I had the good fortune to be invited to speak at a TedX event recently. It gave me a platform from which to challenge the education system to think a little harder about the kids they too often reject.

I quoted George Bernard Shaw, who in 1903 eloquently pointed out that; ‘the reasonable man adapts himself to the world and the unreasonable one seeks to adapt the world to himself.’ Therefore, he concluded, that all progress depends upon unreasonable people.

And of course as I pointed out, the world needs those unreasonable people right now. We are entering an era of unprecedented social change. Charities are becoming businesses and once cold and heartless corporations are starting to differentiate by having positive social impacts. The evidence is growing; tomorrow’s world will be very different from todays.

Yet it is no surprise that our education system remains a sausage machine. It takes youngsters with a wide range of interests and abilities, and encourages them to conform and perform. You must pass your exams; you must go to university; you must be just like the kid at the next desk. It is no wonder we’re seeing a growth in mental health problems amongst our young. It hurts to go against what to you appears the grain.

To make my point that often the most interesting youngsters are those rejected by the system, I had a box of six eggs. One I’d painted red to stand out from the rest. I threw it and it broke in the midst of the audience. I like being unreasonable! But you see where I live in Norfolk, we have one of the highest levels of school exclusions in the UK.

I met a young mum recently whose son Alex had been permanently excluded from school. His crime? He was very bright and found the maths he was being taught too easy. Being six years old and a tad autistic, he was a little unsubtle in the way he showed his displeasure at being bored. He’s now being taught at home and is on the waiting list for what will be Norfolk’s first school dedicated to supporting kids with autism.

As Danny Dorling observed in the Guardian recently, we measure children’s performance at school, all the time, yet the UK education system remains at the bottom of the league when compared with the rest of the world’s richest nations. As I explained to the TedX audience, the system behaves like Adrian Mole, who took ages to realise that constant measurement did not stimulate growth.

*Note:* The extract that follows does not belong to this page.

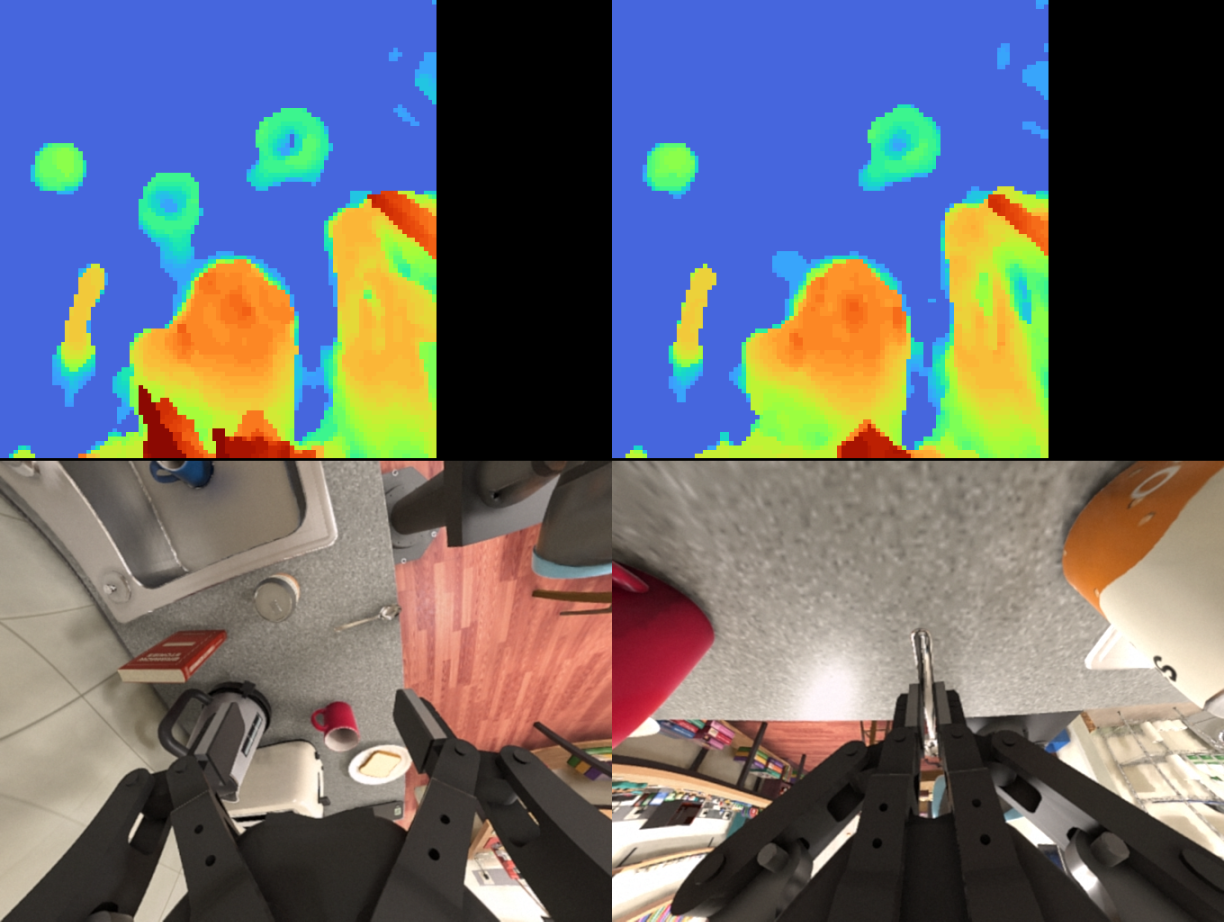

Having set the scene and demonstrated myself to be unreasonable, I went on to tell my story. With an IQ of 155 I should have sailed through school. Instead I failed, illustrating perfectly the fact that having a high IQ can be a ‘hidden learning disability.’ Early diagnosis is what we need, so that bright kids be recognised, understood and given the help they need to excel.

Social enterprise Swarm Apprenticeships exists to help those kids when older and trapped in the gap between a trade apprenticeship and university; neither usually appeals and too often, they find themselves underemployed and wondering what went wrong.

But there’s nothing wrong with being bright. Until you find yourself trapped in a system created by those who behave as if they are not!